Внизу, в долине, лаяли разбуженные собаки. Его разыскивали по всему Пловдиву и в Перуштице, заставляя торопиться — все выше в горы, на юг, на юг, подальше от дорог и троп. Из-под лакированных ботинок вылетали камни, по крутым осыпям катились вниз и там замирали — словно кто-то другой бежал в обратную сторону. Сучья трещали, как выстрелы из засады, и так же быстро стихали. Только нежный перезвон в его карманах не затихал, сливаясь с ударами крови в висках.
Остановился он лишь на самом хребте. Перед ним расстилались обширные темные пастбища, волнами сбегая по взгорьям и лощинам. Внизу осталось примолкшее родное село.
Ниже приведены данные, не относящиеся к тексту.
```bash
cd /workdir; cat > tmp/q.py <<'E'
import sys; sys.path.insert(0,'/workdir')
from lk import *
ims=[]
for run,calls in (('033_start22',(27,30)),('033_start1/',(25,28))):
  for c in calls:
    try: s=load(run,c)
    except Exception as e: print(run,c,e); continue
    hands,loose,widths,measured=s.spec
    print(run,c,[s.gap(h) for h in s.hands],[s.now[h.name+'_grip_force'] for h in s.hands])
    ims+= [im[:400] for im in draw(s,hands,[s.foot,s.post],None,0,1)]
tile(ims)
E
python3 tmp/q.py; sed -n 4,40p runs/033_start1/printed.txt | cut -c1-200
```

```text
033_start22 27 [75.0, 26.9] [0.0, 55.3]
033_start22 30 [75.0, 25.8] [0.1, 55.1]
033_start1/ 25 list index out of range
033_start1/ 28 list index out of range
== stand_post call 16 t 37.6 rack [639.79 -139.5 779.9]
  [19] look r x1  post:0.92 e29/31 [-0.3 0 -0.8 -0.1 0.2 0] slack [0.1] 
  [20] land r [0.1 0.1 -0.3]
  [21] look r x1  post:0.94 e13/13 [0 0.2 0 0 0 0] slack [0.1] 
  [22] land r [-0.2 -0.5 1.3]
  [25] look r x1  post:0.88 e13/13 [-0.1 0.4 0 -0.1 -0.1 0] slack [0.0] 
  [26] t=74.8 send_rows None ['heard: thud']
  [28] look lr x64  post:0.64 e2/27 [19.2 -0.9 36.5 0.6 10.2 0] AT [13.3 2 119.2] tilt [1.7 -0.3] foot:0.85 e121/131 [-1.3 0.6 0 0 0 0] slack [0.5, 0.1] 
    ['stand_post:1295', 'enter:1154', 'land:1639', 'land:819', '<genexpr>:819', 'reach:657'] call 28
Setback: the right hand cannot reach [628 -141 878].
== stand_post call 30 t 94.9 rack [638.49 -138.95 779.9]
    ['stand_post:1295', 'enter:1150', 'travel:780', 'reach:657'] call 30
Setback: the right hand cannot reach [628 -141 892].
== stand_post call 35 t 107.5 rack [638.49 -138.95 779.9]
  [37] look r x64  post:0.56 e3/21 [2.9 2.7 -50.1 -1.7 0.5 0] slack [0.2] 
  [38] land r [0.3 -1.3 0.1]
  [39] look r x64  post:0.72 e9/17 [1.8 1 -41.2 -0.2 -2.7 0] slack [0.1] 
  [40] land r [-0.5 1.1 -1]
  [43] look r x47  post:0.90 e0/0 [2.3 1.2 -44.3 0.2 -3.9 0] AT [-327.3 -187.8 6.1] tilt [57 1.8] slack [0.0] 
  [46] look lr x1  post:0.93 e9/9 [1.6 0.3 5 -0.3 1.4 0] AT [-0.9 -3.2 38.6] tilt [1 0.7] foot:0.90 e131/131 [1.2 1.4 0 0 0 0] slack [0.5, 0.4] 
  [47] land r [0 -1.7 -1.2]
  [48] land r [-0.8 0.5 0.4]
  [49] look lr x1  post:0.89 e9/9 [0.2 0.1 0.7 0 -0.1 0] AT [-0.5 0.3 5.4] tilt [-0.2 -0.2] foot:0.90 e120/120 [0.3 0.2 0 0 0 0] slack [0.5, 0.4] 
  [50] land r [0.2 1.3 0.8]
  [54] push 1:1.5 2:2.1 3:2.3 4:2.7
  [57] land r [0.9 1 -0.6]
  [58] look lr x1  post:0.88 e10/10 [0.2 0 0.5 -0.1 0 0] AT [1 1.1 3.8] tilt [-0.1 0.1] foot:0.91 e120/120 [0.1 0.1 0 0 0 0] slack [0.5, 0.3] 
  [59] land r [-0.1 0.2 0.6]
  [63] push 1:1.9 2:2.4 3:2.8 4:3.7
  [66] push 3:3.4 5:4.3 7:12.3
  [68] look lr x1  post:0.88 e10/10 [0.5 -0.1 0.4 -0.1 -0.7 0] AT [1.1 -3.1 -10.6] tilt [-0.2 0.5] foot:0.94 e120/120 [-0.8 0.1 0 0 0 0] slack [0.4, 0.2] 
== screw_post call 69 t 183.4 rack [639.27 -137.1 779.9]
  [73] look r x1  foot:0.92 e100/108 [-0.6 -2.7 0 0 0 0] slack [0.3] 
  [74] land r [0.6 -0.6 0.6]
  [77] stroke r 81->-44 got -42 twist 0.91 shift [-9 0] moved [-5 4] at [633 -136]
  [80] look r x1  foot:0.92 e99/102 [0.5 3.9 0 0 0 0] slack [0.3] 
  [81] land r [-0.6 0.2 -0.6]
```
Дома спали, купол новой церкви, посеребренный далеким невидимым месяцем, осенял их своим крестом. Другой, старой церкви Михаила-архангела, покалеченной в те страшные дни вражьими ядрами, не было видно — словно она сама перенеслась в мир иной. И в турецком селе Устине не было ни огонька. Да там и днем было пусто: не мычали волы, не блеяли овцы, только ветер хлопал обветшалыми ставнями в палатах Исмаила-аги. Сам ага жил теперь в Стамбуле, а остальные устинцы — аж в Анатолии. Если б месяц не догорал, можно было бы разглядеть еще дальше, как блестят драгоценные воды Марицы, такие щедрые и к плодам фракийской долины, и к их похитителям. А дальше, на равнине, мерцало желто-зеленое зарево, рожденное маленькими огоньками уличных фонарей и проезжавших колясок, пять темных холмов держали свет в горсти, чтоб не задул его гуляющий по равнине ветер. Павлу Хадживраневу полагалось бы быть сейчас там, в своем кабинете, на приеме или в удобной постели, на простынях, измазанных ружейным маслом.
«Еще свидимся», — подумал он и отвернулся, чтобы продолжить свой путь по темным складкам холмов — к Тымрышу.
Тымрышский край все еще был в руках султана. И как ни нелепо, как ни позорно, но только Тымрышлия, только Мемед-ага, тот, что уничтожил всех дорогих его сердцу, мог дать надежное укрытие такому, как он, беглецу.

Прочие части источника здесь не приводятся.